IBM has officially announced its next-generation server platform, featuring the Power11 system, which promises higher power efficiency, advanced AI capabilities, and minimal downtime. This marks the first major update to IBM’s Power chip series since the release of Power10 in 2020, which was produced in partnership with Samsung. The new system integrates updated chips and software into a unified package aimed at improving performance, reliability, and security.
Set to launch on July 25, Power11 is designed to simplify AI integration for enterprises. Despite similarities in architecture with NVIDIA’s systems, IBM positions Power11 not as a competitor to NVIDIA, but as a tool to make AI adoption easier and more productive for business applications.
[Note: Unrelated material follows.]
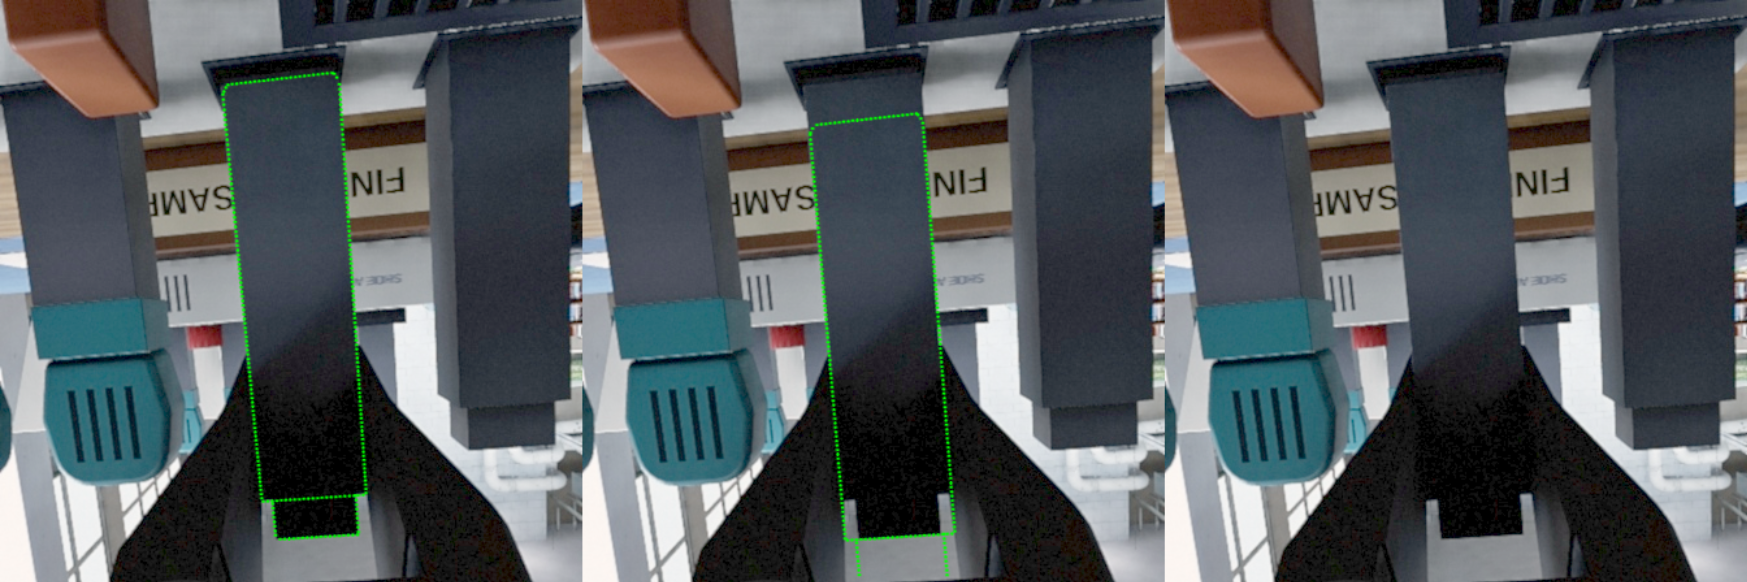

According to Tom McPherson, IBM’s General Manager of Power Systems, “…with Power11, clients can accelerate into the AI era with innovations tailored to their most pressing business needs. We are taking advantage of the full IBM stack to deliver hybrid cloud, AI, and automation capabilities while building on our decades-long reputation as a trustworthy hybrid infrastructure for essential workloads.”
One of the most notable features of Power11 is its extreme system reliability. IBM claims the servers will operate with no planned downtime for software updates and achieve less than 30 seconds of unplanned downtime per year—an uptime rate of 99.9999%. This is made possible through autonomous patching and automated workload migration, which allow updates and maintenance without interrupting operations.
Security is another major focus. The Power11 servers will include the IBM Power Cyber Vault, designed to detect and respond to ransomware threats in under one minute. The system aligns with the NIST cybersecurity framework and also incorporates quantum-safe cryptography to protect against firmware-level attacks.
Looking ahead, IBM plans to integrate Power11 with Spyre, the company’s most powerful AI chip to date, in the fourth quarter of 2025. Introduced last August, Spyre is designed to support large-scale AI inference and is expected to power future IBM Z systems.
IBM continues to compete with tech giants like Intel and AMD, especially in critical sectors such as finance, manufacturing, and healthcare, where performance, reliability, and AI capabilities are becoming increasingly vital.